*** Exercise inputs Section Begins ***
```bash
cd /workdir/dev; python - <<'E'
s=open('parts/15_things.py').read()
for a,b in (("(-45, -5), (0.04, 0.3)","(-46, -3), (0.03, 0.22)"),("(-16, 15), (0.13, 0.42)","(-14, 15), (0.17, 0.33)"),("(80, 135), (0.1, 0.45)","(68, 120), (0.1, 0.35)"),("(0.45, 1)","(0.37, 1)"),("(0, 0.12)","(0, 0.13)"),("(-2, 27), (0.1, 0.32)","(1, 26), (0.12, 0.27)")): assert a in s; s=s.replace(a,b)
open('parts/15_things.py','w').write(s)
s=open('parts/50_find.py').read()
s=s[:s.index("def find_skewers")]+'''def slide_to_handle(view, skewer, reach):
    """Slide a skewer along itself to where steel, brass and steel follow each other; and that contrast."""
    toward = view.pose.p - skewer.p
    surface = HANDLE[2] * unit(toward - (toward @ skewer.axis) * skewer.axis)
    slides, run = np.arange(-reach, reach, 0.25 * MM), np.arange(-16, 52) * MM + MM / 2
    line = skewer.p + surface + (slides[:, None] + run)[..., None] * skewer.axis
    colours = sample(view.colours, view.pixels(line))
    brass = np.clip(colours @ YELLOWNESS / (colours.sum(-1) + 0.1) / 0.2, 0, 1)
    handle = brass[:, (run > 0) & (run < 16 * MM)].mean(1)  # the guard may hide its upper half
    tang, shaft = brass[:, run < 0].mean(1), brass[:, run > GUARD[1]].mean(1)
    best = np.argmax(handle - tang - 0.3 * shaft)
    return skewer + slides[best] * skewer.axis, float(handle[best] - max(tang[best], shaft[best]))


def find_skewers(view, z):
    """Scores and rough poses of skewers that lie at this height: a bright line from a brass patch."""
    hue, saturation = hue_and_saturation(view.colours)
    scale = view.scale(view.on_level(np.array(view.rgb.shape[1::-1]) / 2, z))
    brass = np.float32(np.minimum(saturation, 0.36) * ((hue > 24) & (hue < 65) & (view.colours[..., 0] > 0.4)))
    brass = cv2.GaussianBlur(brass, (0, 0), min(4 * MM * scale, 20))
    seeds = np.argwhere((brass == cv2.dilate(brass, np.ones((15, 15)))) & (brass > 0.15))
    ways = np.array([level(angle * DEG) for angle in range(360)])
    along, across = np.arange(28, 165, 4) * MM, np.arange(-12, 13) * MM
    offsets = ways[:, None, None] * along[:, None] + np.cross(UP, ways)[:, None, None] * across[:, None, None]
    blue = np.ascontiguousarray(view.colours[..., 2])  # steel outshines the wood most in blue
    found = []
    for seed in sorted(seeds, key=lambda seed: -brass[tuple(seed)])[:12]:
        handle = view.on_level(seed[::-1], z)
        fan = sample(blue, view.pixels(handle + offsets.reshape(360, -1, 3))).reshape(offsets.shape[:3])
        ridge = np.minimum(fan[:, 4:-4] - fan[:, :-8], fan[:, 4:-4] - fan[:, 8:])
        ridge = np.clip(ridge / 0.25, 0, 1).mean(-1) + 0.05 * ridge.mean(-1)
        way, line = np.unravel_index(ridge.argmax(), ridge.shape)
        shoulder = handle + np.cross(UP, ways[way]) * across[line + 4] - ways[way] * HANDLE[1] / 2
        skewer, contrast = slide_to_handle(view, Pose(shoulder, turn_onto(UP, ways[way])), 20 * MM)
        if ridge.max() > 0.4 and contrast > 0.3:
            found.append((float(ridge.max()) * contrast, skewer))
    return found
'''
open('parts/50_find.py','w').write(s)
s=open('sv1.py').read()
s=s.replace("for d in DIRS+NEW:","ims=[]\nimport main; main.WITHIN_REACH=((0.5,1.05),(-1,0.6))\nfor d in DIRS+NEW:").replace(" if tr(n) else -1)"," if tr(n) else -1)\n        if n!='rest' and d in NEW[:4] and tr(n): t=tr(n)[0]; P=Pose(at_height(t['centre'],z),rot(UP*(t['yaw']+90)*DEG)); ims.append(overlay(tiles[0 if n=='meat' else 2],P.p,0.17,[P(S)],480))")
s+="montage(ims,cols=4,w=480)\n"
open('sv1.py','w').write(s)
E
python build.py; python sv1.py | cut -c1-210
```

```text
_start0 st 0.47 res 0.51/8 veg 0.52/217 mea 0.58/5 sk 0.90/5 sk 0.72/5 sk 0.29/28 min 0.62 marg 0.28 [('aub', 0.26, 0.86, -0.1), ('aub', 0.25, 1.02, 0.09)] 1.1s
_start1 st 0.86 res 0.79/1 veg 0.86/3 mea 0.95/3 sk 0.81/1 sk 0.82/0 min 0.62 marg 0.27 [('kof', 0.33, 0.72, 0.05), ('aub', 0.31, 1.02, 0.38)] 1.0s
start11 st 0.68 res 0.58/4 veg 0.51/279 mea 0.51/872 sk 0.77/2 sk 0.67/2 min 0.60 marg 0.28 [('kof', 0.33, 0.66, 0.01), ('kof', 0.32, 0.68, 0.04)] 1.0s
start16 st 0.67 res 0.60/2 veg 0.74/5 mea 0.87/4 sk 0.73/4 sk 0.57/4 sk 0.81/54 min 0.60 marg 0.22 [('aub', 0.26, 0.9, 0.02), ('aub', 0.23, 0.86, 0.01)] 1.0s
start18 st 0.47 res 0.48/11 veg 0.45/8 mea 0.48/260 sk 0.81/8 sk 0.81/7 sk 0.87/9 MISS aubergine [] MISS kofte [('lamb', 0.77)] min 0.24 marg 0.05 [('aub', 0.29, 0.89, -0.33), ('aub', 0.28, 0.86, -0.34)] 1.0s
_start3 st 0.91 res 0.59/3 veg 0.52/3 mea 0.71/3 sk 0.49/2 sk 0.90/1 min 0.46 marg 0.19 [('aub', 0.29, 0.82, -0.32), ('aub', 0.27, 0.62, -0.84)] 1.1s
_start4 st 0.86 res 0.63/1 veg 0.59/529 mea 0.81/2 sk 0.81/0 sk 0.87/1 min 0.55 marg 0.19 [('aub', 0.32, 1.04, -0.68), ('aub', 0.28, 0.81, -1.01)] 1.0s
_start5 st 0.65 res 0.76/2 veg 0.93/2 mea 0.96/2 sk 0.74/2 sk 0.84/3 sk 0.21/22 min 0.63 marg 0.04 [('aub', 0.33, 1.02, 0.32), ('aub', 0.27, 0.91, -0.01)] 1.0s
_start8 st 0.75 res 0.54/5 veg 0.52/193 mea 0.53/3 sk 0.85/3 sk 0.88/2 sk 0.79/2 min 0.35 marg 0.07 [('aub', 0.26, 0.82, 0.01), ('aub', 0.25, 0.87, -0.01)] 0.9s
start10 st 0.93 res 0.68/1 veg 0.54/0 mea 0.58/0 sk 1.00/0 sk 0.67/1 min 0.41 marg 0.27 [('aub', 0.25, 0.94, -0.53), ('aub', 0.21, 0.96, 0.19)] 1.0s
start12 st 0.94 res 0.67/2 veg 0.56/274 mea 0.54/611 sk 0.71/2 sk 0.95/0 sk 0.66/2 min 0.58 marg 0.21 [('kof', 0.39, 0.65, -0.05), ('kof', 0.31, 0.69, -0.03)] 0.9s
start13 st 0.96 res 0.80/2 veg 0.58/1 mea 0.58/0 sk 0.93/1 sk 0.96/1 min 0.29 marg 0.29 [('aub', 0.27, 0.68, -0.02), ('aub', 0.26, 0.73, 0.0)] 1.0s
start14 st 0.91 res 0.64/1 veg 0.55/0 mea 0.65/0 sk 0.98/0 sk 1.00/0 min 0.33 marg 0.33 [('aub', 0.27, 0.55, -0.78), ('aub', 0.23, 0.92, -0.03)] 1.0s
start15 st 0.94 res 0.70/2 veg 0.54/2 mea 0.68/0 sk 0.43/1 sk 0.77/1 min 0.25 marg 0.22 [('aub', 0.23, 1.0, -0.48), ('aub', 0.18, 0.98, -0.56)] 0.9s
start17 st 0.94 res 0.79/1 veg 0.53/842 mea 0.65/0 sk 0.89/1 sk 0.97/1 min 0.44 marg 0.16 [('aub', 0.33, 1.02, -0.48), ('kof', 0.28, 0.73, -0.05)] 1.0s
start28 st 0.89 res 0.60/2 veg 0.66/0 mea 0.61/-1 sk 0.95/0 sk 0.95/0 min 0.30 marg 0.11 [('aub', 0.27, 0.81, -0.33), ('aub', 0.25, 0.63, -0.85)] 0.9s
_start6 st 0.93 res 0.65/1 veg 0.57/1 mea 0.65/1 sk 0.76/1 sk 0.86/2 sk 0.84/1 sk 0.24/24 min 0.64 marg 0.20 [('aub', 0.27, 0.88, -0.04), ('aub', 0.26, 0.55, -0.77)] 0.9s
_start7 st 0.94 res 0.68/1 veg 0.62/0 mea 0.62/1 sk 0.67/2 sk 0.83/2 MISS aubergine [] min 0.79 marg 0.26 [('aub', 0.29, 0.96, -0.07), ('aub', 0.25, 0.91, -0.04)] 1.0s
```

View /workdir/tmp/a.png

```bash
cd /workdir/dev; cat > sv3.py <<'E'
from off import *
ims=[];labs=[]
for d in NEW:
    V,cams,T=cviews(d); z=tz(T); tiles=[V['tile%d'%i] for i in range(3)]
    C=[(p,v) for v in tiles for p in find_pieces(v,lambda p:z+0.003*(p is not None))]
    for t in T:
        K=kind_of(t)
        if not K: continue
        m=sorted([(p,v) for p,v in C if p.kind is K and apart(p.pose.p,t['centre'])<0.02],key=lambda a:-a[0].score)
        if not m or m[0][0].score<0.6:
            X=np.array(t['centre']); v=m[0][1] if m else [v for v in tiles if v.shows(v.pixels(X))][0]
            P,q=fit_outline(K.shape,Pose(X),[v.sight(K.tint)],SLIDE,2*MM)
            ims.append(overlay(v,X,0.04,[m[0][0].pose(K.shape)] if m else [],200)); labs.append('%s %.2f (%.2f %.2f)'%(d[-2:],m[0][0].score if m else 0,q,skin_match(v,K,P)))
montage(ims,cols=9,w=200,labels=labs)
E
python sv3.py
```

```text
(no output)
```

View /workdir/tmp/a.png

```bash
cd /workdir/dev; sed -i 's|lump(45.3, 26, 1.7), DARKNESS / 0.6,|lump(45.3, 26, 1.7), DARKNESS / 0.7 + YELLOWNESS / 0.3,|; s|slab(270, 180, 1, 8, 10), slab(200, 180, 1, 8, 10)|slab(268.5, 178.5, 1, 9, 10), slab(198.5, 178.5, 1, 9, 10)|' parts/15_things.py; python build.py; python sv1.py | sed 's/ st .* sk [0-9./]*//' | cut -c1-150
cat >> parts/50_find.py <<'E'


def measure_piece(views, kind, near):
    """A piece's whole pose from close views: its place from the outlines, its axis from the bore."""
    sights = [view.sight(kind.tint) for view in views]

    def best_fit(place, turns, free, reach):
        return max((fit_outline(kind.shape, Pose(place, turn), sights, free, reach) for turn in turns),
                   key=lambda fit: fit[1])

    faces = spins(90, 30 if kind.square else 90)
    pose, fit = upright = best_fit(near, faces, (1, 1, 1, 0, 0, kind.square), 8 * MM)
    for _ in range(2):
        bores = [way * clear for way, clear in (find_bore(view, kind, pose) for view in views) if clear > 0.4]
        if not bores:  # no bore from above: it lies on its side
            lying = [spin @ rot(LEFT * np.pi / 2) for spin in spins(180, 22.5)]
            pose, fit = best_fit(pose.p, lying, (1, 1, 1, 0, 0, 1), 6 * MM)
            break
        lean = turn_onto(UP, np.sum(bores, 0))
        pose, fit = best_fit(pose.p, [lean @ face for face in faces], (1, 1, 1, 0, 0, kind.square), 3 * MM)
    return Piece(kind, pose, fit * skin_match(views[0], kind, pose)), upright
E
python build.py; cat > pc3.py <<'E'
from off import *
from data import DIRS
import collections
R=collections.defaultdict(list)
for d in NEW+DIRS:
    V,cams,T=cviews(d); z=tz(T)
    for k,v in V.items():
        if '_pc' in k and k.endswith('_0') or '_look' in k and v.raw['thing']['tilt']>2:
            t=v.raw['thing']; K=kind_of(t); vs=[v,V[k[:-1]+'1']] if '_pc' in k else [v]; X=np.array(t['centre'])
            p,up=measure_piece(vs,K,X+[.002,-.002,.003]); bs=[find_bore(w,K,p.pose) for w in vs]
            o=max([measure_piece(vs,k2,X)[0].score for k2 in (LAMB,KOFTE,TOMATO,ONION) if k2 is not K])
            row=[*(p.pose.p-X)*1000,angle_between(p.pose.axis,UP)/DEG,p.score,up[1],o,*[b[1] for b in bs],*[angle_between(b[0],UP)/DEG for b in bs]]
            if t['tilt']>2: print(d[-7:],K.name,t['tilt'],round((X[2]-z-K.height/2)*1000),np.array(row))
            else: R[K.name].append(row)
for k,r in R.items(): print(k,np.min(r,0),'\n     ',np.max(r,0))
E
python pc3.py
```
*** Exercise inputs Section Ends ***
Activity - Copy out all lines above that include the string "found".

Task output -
    found = []
            found.append((float(ridge.max()) * contrast, skewer))
    return found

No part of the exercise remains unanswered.